Back in January of this year I wrote:

Mobile adds yet another dimension to the multi-store, multi channel choice game that is developing for consumers.  Electronic coupons, online ordering for a variety of delivery options (online, via mail, store pickup), shopping comparison tools and the like.  All of these developments seem aimed directly at the heart of shopper’s loyalty to any specific retailers, particularly for oft-purchased items.  These applications fly in the face of what retailers had hoped to achieve.  They had hoped to convince shoppers to go to one place to buy everything.

In reality, at least for oft purchased, items consumers want the same thing. 

In our view: Customer needs drivers fall into a hierarchy that is definable with a finite number of common variables, but with infinite time and intensity variation.  Some of these are:

1.    Convenience -What I want, when I want/need it.  

2.    At a price I am willing to pay,

3.    Don’t make me work hard to get it. 

4.    Occasionally surprise and delight me with relevance. 

5.    Anticipate my wants and needs

6.    And . . .  don’t do anything that will make me go or look elsewhere.

 

We believe, structured appropriately these new technologies can be bundled into a shopper specific list.  This would help the shopper achieve a new level of satisfaction with the entity which is devoted to meeting these needs for each consumer.    We call the vision around this development Shopper 5.0.  Done well, this list will produce more loyalty than anything ever built .

 

The Companies who Might Drive Building and Operating THE LIST:

·         Amazon

·         eBay

·         Facebook

·         Google

·         Visa

·         Catalina

·         Walmart

·         Tesco

·         2- 3 regional players

I think more than one but fewer than a half dozen players.  It will take much more than the shoppers list.  The guys who don’t have stores will form a variety of relationships with a group of retailers-suppliers that will serve as a physical touch point.  But, the list will be the critical element.

 

And it won’t be your grandmother’s grocery list.grandmaslist.jpg

One Response to “Making a List, Checking It Twice!”

  1. Shopping lists for grocery appeal to some shopper segments, but need to be kept in context of the shopping experience.
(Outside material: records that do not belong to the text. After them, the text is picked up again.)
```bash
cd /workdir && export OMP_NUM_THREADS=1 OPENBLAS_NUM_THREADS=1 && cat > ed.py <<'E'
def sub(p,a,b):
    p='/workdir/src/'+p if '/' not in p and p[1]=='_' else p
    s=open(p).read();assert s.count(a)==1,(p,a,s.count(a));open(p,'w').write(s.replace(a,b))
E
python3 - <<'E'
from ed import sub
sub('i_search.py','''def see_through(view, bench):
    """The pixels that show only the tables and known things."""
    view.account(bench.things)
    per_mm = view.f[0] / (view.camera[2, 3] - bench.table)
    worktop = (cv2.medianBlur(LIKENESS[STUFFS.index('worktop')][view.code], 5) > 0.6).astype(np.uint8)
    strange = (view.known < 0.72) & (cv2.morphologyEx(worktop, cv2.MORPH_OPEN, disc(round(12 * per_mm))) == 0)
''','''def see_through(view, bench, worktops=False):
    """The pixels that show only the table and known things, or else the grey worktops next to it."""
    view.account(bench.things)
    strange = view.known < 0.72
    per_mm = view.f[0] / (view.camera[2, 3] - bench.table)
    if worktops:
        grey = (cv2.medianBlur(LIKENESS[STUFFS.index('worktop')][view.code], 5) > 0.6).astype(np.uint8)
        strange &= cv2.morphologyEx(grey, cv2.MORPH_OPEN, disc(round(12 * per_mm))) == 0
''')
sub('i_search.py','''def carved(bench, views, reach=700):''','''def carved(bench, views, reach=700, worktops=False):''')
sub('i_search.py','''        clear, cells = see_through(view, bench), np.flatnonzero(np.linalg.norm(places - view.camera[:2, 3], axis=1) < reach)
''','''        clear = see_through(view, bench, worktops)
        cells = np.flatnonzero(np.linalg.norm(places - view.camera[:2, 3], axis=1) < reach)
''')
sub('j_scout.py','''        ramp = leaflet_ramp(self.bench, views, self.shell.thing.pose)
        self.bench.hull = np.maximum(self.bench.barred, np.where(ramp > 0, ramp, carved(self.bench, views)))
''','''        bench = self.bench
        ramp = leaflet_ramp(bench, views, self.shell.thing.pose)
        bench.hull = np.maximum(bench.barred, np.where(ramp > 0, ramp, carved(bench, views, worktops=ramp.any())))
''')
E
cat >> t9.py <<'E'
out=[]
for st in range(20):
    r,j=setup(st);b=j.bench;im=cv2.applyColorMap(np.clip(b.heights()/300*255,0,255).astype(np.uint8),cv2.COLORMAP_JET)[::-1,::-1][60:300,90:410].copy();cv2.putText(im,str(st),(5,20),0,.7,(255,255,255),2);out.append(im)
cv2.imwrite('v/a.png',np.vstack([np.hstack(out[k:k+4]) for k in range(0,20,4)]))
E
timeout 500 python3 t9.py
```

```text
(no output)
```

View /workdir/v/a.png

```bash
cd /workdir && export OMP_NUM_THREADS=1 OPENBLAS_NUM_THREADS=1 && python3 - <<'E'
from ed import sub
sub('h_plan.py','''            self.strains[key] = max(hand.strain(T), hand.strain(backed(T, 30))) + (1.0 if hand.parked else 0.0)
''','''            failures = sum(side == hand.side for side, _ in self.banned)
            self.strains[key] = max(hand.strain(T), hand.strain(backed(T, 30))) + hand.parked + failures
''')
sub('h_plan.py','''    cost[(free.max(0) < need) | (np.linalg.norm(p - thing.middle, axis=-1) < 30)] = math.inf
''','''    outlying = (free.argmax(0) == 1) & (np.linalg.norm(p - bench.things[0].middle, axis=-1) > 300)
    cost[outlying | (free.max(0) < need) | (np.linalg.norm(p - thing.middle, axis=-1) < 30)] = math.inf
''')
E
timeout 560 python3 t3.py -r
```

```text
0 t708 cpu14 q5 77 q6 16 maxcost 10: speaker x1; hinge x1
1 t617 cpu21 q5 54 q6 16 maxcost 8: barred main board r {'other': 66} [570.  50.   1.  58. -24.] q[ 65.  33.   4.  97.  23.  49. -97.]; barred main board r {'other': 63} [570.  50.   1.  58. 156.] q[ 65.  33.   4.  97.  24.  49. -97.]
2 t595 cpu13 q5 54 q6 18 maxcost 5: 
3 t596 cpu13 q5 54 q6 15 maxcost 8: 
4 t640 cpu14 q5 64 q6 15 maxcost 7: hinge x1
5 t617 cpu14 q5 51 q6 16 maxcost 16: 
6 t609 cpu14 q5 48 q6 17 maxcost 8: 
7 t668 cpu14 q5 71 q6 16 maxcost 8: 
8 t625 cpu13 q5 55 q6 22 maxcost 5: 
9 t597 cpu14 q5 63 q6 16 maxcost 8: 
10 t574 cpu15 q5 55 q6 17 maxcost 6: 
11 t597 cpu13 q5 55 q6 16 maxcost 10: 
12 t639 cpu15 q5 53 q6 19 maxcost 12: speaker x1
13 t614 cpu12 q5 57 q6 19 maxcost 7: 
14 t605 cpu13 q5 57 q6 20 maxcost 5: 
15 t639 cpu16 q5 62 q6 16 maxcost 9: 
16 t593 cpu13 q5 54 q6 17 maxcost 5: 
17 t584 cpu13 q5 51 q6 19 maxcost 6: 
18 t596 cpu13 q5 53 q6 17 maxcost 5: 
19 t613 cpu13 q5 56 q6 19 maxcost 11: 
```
Industry research identifies about 35% of shoppers are list builders, 35% plan for a couple of meals in advance, and 30% wing it in the aisle. ShoptoCook, Inc. provides shopping list technology for Retailer’s web sites, mobile applications, and for in-store interactive devices; based on daily usage data, shopping lists are not a viable stand alone solution. There are likely many reasons for limited demand to date for digital shopping lists, but for many shoppers, they simply don’t spend that much time planning. The failure of planning is neither good nor bad since the many brand products purchased are based on impulse in the aisle, and for many shoppers it is the spontaneous element of shopping that makes it fun!